Morgenglosse

Auf zum Bundesländer-Bummel!

Die Regierung beendet den Lockdown und übergibt an die Bundesländer. Diese öffnen ganz, teilweise, gar nicht oder überlegen noch. Eine Chance, um die regionale Vielfalt für den Konsum zu nutzen.

Nach einem 20-tägigen Lockdown gibt die Regierung den (geimpften) Bürgern ihre Freiheiten zurück - und setzt auf Eigenverantwortung. Ab kommenden Montag fallen die Ausgangsbeschränkungen: Handel, Gastronomie, Hotellerie, Kultur- und Veranstaltungsbranche dürfen wieder öffnen.

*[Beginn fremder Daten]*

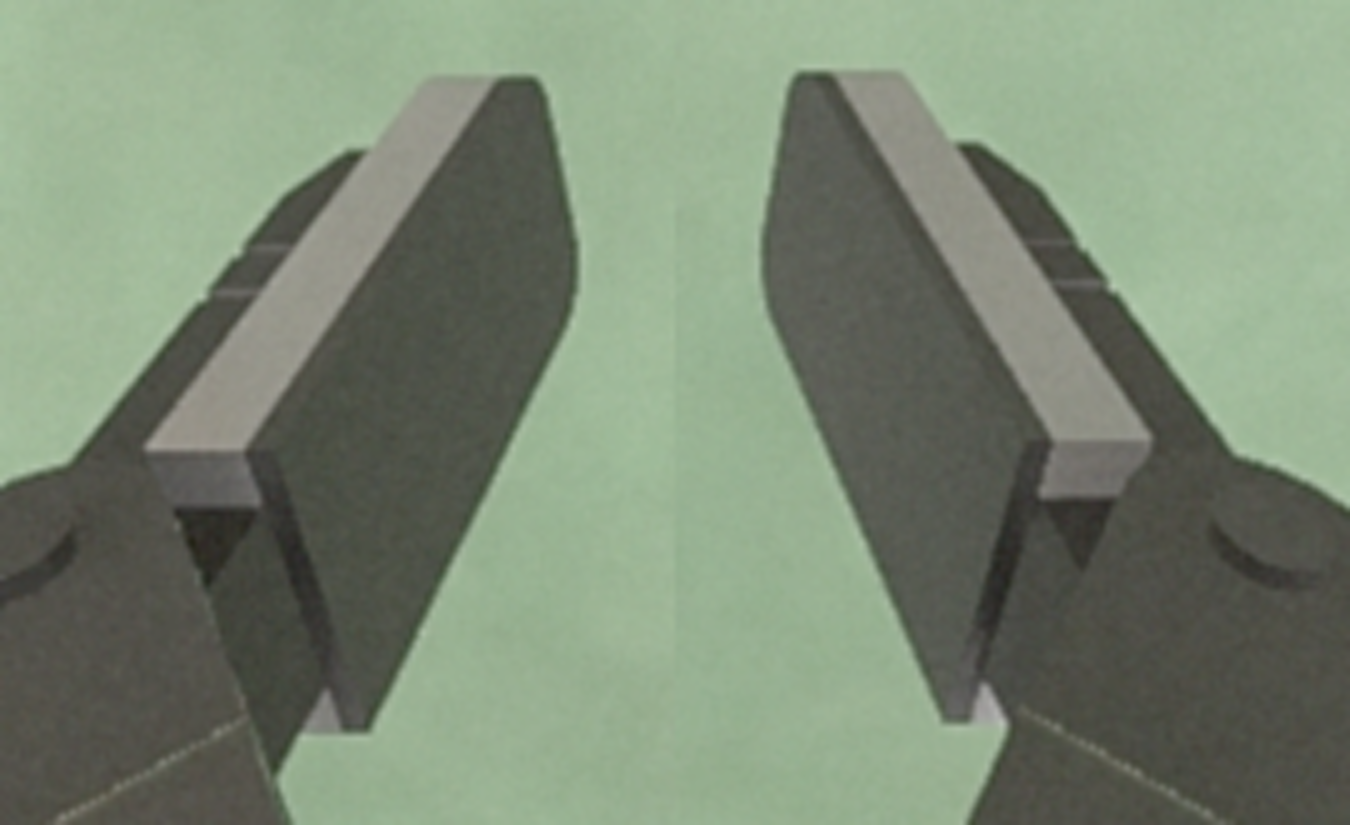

Nun, ganz so einfach ist es leider nicht. Wir leben zwar in Österreich, wo die Beschlüsse der Regierung gelten, wir leben aber auch in Bundesländern, in denen der Wille der Landeshauptleute zählt. Und diese haben alle ihre ganz eigenen Vorstellungen. Seit dem jüngsten Umbruch in der ÖVP, die sechs Landeshauptleute stellt, haben sie auch den Einfluss, um diese gegenüber der Regierung durchzusetzen.

Das macht Entscheidungen komplizierter als es in so einem kleinen Land wie Österreich angebracht wäre. Problematisch ist das vor allem in Zeiten wie diesen, in der Menschen eine klare Kommunikation und verständliche Anweisungen brauchen. Sonst verlieren sie das Vertrauen in die Politik – und in weiterer Folge die Bereitschaft, den von ihr vorgegebenen Regeln zu folgen.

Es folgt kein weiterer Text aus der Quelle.